表題番号:2025C-156 日付:2026/04/03
研究課題骨髄細胞分化から読み解く、CB2受容体の炎症「促進」と「抑制」の二面性
研究者所属(当時) 資格 氏名
(代表者) 理工学術院 国際理工学センター(理工学術院) 准教授 野崎 千尋
(連携研究者) 先進理工 学生(M1) Nusat Islam Tabassum
(連携研究者) 先進理工 学生(LD3) 細木春花
(連携研究者) 先進理工 学生(M1) Huanming Hsu
研究成果概要
「カンナビノイドCB2受容体は免疫細胞の活動を制御するだけではなく分化にも寄与する」という仮説の証明を目的とし、造血幹細胞(HPSC)におけるCB2受容体の役割を検討した。具体的には野生型動物・CB2受容体欠損動物・CB1/CB2受容体二重欠損動物を用い、骨髄を採取した後にフローサイトメトリーにてLSK・LSK-SLAM・ESLAMと呼称されるHPSC群の比較を行った。これらの幹細胞群は特にLong-term HPSCと呼ばれ、免疫細胞へと分化する最上位に位置する細胞であることが知られている。
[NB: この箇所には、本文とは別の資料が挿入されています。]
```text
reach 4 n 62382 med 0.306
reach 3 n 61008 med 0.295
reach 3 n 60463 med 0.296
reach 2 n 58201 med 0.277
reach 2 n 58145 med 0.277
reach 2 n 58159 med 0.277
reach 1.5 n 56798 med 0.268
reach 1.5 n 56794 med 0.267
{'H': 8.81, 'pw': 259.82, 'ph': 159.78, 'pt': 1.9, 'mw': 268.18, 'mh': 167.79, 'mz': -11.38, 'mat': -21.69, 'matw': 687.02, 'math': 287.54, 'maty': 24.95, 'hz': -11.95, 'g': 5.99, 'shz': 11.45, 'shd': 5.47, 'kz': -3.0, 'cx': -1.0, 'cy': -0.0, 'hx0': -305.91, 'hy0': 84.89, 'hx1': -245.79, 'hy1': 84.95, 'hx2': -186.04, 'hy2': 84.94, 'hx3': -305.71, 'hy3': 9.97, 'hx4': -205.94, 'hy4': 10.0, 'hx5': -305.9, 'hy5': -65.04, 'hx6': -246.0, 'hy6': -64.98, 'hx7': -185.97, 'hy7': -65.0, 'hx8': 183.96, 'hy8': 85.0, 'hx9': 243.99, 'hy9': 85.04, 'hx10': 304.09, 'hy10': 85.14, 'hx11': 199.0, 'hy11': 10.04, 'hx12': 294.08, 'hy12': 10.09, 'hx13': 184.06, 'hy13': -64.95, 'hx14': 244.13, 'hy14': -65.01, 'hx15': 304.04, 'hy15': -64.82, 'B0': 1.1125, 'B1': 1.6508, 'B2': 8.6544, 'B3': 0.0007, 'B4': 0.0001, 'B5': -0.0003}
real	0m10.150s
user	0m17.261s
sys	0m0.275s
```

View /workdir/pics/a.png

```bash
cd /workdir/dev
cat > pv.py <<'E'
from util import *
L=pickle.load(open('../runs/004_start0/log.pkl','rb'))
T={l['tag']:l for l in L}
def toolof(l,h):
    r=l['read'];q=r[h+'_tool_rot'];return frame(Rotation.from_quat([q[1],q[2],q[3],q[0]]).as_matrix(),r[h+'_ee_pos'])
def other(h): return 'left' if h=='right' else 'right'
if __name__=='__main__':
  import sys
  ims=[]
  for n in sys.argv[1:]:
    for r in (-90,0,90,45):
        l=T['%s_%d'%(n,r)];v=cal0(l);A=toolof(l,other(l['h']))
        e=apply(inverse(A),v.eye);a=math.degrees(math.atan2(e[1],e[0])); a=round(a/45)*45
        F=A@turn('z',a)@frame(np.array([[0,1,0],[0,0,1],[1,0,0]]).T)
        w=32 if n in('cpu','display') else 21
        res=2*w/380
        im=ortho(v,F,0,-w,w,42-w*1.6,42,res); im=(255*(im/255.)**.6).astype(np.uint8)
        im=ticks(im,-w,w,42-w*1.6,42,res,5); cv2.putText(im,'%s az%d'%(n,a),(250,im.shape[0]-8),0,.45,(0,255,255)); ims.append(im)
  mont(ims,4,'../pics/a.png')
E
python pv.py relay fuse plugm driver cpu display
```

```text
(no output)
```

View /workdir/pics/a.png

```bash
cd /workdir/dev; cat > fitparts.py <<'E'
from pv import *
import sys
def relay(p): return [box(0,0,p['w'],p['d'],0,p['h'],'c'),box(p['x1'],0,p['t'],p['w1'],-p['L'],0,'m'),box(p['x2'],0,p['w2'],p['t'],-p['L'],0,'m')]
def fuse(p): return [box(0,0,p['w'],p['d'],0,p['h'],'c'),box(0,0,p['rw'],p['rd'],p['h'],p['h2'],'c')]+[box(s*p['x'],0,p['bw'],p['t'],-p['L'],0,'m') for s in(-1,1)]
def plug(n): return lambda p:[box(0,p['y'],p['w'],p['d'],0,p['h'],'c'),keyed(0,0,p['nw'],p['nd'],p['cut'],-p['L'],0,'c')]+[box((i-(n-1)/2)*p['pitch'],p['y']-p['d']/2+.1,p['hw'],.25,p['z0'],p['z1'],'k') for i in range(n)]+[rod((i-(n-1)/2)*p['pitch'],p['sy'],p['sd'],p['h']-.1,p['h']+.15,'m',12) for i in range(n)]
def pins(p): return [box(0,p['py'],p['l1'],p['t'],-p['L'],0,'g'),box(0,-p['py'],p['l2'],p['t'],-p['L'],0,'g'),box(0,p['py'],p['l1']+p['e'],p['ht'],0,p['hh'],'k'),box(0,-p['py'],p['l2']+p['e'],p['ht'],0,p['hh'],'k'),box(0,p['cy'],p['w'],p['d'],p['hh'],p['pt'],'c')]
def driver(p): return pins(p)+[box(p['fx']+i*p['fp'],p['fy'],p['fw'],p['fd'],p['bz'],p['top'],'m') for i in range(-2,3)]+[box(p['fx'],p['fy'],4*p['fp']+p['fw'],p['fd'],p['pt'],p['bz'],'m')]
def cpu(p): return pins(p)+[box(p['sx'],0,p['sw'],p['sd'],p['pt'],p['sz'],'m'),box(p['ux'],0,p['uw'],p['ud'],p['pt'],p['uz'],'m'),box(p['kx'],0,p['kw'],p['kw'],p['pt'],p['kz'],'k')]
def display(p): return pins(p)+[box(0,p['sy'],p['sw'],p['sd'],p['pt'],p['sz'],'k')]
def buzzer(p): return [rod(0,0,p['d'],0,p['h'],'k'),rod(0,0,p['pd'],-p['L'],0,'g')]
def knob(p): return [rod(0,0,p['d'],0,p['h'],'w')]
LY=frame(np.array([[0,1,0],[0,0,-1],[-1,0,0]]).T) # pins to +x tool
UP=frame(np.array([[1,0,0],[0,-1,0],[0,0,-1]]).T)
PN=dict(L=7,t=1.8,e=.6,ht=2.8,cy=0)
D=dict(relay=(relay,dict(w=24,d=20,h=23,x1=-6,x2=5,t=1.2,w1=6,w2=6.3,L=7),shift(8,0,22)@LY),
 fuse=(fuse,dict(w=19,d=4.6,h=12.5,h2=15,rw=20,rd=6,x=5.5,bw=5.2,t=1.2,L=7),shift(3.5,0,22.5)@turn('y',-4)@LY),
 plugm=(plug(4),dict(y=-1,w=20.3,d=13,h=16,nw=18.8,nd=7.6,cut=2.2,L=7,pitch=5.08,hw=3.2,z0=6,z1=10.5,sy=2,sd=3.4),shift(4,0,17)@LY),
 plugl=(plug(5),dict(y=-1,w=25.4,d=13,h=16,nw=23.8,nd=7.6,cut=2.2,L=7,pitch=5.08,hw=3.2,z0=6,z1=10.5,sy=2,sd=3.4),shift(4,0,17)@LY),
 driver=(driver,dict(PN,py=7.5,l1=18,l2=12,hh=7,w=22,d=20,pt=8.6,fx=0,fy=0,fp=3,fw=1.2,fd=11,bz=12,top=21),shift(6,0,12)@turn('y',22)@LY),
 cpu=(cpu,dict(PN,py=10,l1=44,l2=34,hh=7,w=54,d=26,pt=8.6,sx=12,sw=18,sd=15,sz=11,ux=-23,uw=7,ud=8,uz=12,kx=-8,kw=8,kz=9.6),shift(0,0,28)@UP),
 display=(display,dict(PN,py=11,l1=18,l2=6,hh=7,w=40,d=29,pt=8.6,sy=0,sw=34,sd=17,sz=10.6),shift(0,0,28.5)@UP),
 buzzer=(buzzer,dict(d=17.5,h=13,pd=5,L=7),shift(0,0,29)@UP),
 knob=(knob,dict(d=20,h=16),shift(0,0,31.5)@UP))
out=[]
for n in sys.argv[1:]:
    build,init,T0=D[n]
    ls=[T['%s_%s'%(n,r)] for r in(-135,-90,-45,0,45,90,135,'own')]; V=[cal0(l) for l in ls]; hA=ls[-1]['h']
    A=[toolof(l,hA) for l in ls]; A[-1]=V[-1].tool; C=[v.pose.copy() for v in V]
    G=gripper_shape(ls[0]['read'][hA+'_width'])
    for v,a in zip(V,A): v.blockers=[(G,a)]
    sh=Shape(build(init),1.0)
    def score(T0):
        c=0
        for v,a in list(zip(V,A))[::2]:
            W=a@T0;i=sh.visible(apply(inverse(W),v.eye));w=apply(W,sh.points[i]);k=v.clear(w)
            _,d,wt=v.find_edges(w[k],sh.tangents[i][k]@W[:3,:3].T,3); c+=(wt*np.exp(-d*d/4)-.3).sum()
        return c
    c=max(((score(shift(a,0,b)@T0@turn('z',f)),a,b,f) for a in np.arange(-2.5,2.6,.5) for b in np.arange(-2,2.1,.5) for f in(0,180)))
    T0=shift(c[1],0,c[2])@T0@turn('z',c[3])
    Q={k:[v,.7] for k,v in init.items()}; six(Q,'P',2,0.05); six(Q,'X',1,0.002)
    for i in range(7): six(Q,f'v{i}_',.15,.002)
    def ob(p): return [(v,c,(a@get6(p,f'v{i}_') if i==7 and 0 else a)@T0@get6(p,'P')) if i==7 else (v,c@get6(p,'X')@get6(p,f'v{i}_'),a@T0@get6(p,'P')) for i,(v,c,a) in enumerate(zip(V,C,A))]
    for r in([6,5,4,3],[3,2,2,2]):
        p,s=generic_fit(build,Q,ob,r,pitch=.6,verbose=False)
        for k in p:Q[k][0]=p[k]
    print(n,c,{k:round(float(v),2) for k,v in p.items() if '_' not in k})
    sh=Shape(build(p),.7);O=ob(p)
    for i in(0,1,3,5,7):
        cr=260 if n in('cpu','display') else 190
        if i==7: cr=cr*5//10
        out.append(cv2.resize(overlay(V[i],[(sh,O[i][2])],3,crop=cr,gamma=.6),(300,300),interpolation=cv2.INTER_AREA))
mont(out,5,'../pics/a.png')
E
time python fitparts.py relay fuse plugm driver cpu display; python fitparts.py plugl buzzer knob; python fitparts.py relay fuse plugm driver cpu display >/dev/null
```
上述した遺伝子欠損に加えて異なる月齢・異なる性差の間で比較を行ったところ、
・若いマウス(2カ月齢)において、CB2の欠損は野生型マウスと比較してHPSCを増加させる一方、CB1受容体も同時に欠損している場合にはHPSCの数はむしろ減少する
・加齢マウス(6カ月齢)では、CB2欠損メス特異的にESLAM群の増加が認められる
・LSK-SLAMは逆にオスにおける増加が認められる
など、年齢・性差・CB2の有無などでHPSCの分布が大きく変わることがわかった。
以上の結果は第54回日本免疫学会年会において口頭発表に選ばれた他、ポスター発表として2本の国内学会に採択された。また今後は各々の細胞群をセルソーターで分取した上でGM-CSFまたはM-CSFで分化誘導し、そこに差異が生じるかを観察するとともに、CB2の有無による免疫細胞分布の変動が認められた(Hosoki et al, Life Sci, 2024)高脂肪食摂食による慢性炎症が、これらの造血幹細胞の分布や分化に与える影響についても検討を行う。